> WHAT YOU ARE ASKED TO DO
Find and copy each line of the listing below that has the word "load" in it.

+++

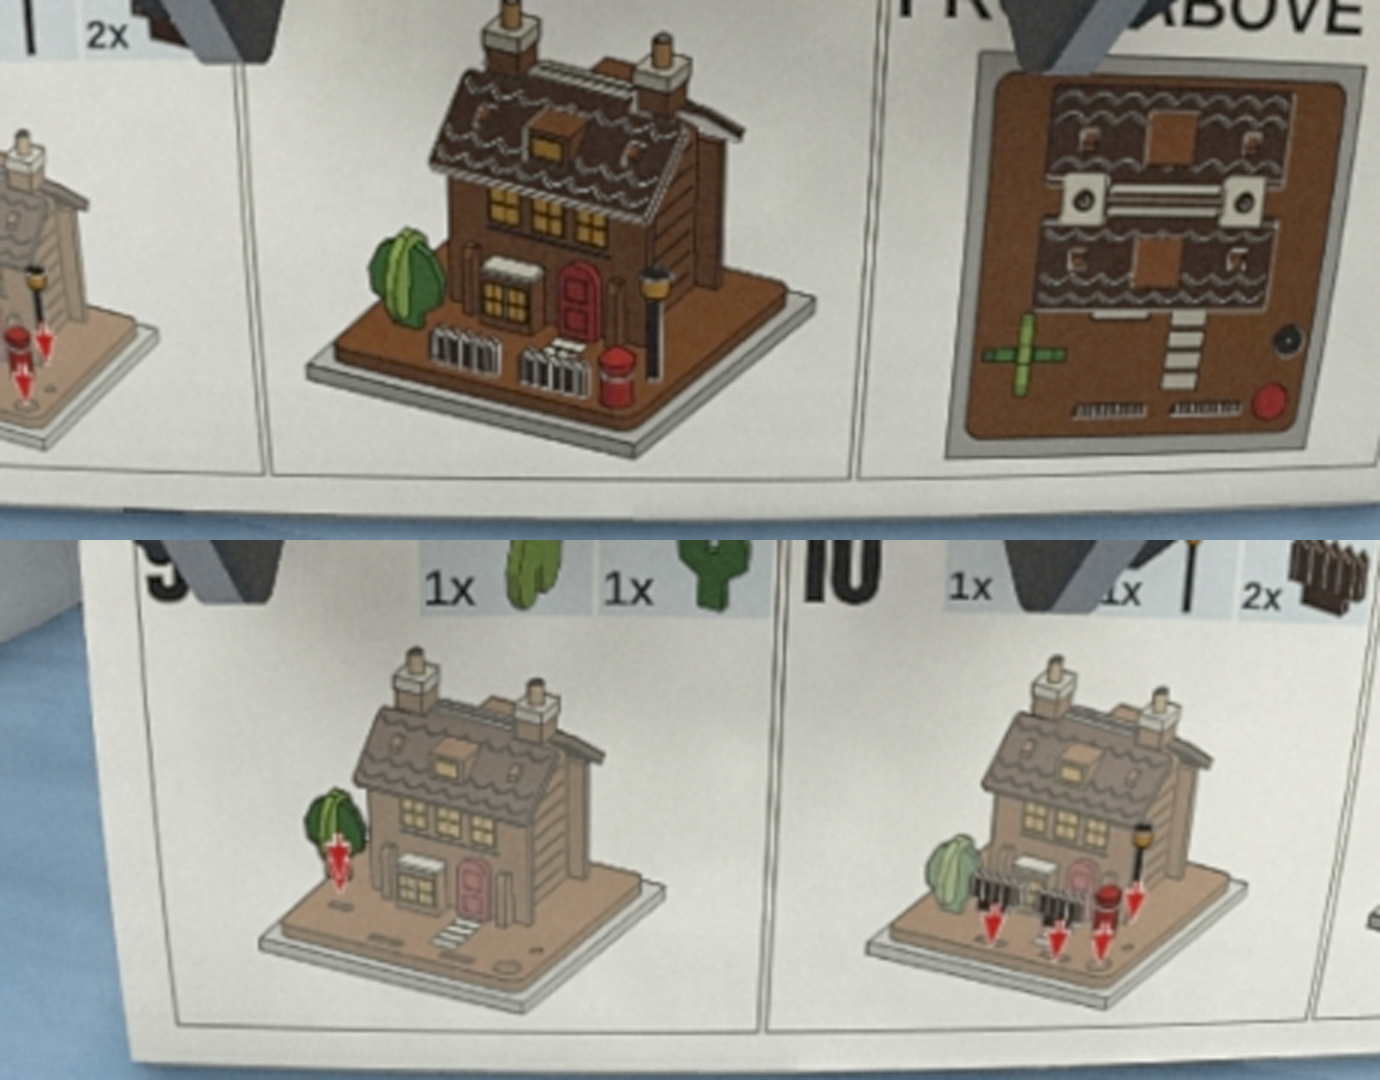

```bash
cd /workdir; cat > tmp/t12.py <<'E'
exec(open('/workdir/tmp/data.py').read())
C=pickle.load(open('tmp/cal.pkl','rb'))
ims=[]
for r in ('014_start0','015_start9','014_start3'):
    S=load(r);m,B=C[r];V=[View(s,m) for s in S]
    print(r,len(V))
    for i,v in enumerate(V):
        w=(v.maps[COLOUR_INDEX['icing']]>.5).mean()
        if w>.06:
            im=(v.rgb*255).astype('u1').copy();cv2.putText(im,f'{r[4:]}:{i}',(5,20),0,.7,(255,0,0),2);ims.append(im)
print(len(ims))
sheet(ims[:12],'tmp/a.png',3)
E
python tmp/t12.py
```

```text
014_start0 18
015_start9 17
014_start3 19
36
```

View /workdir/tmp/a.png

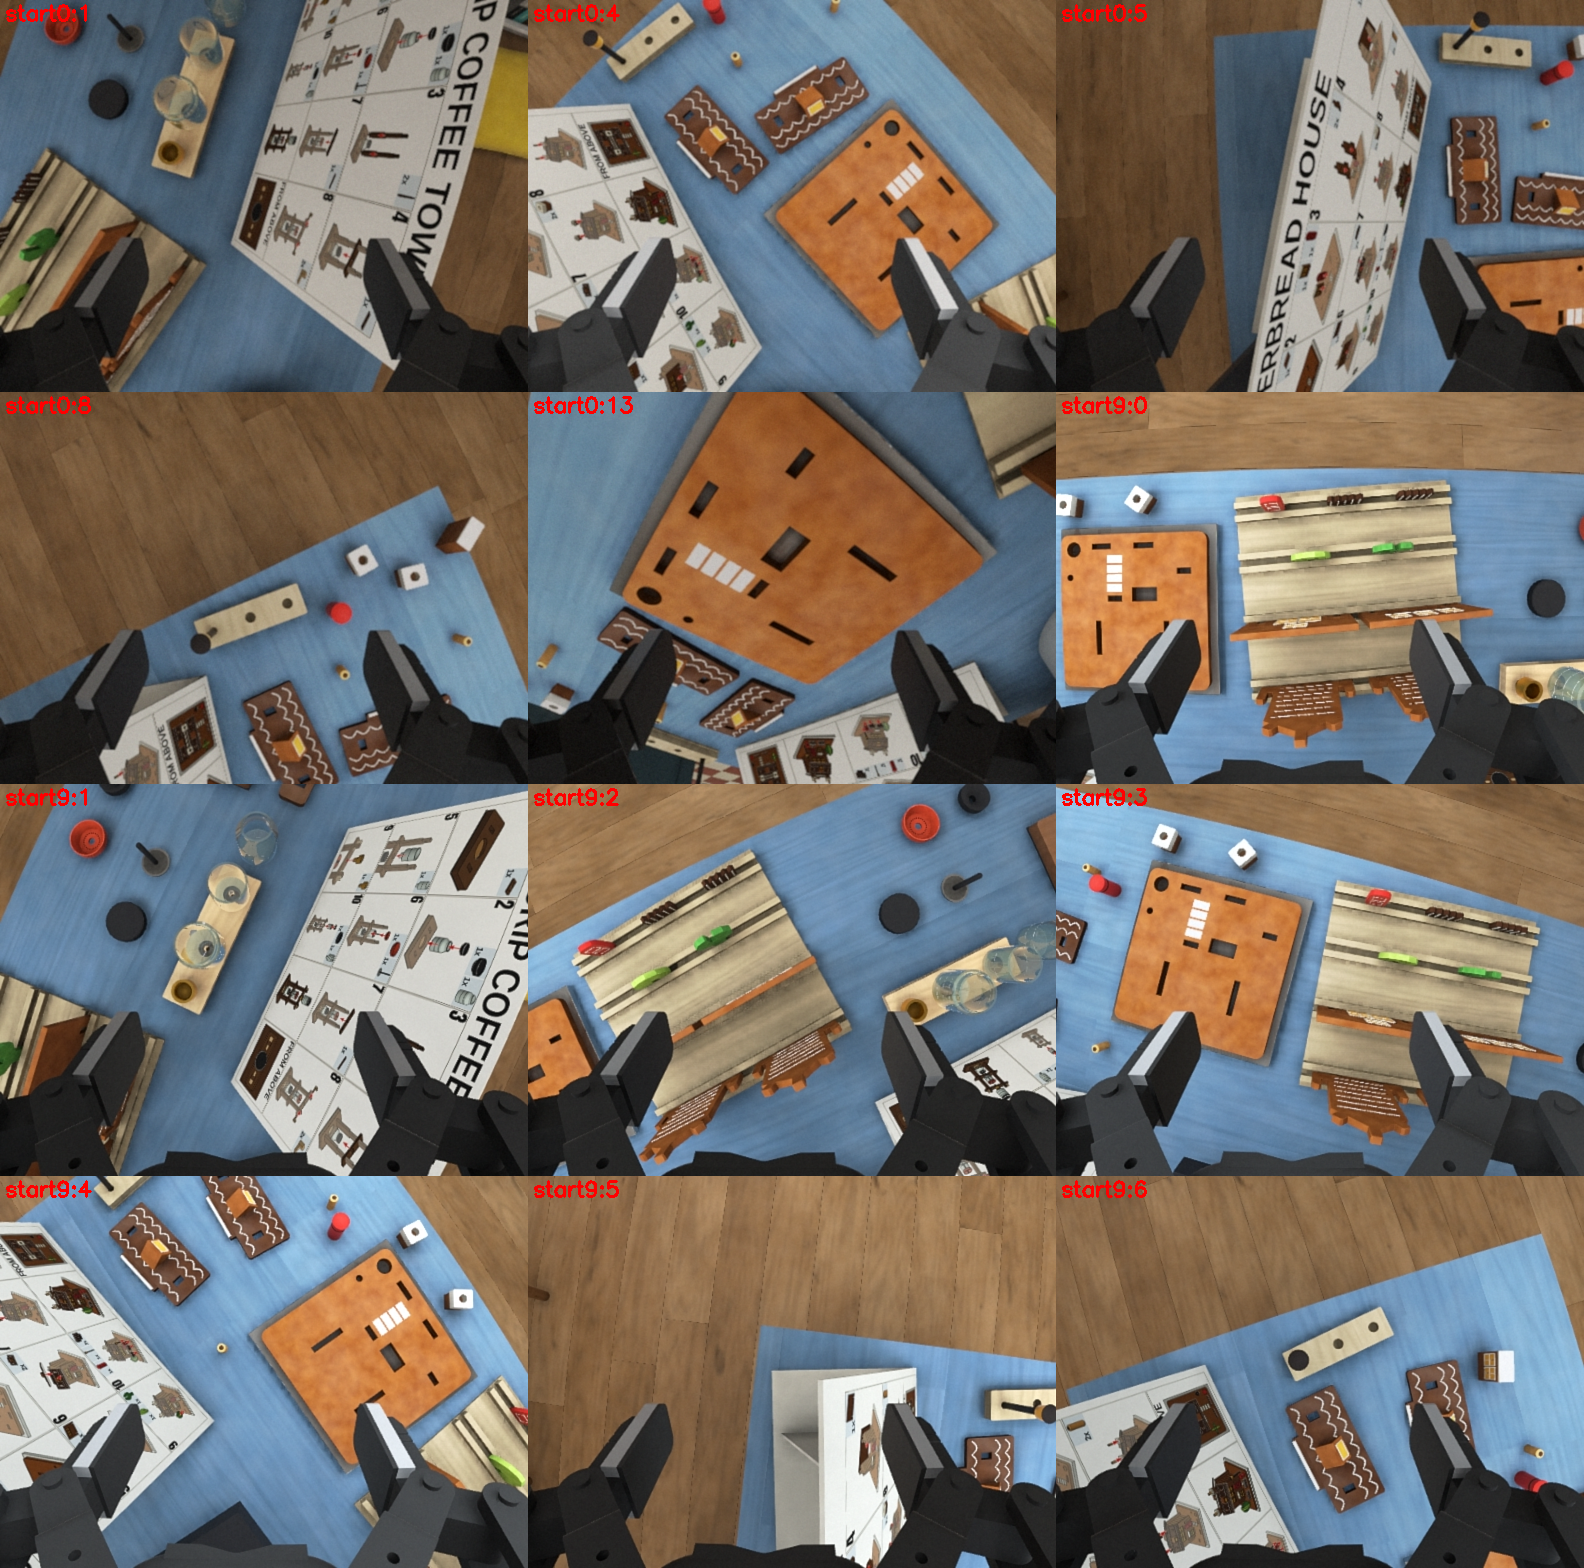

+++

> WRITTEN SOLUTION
C=pickle.load(open('tmp/cal.pkl','rb'))
    S=load(r);m,B=C[r];V=[View(s,m) for s in S]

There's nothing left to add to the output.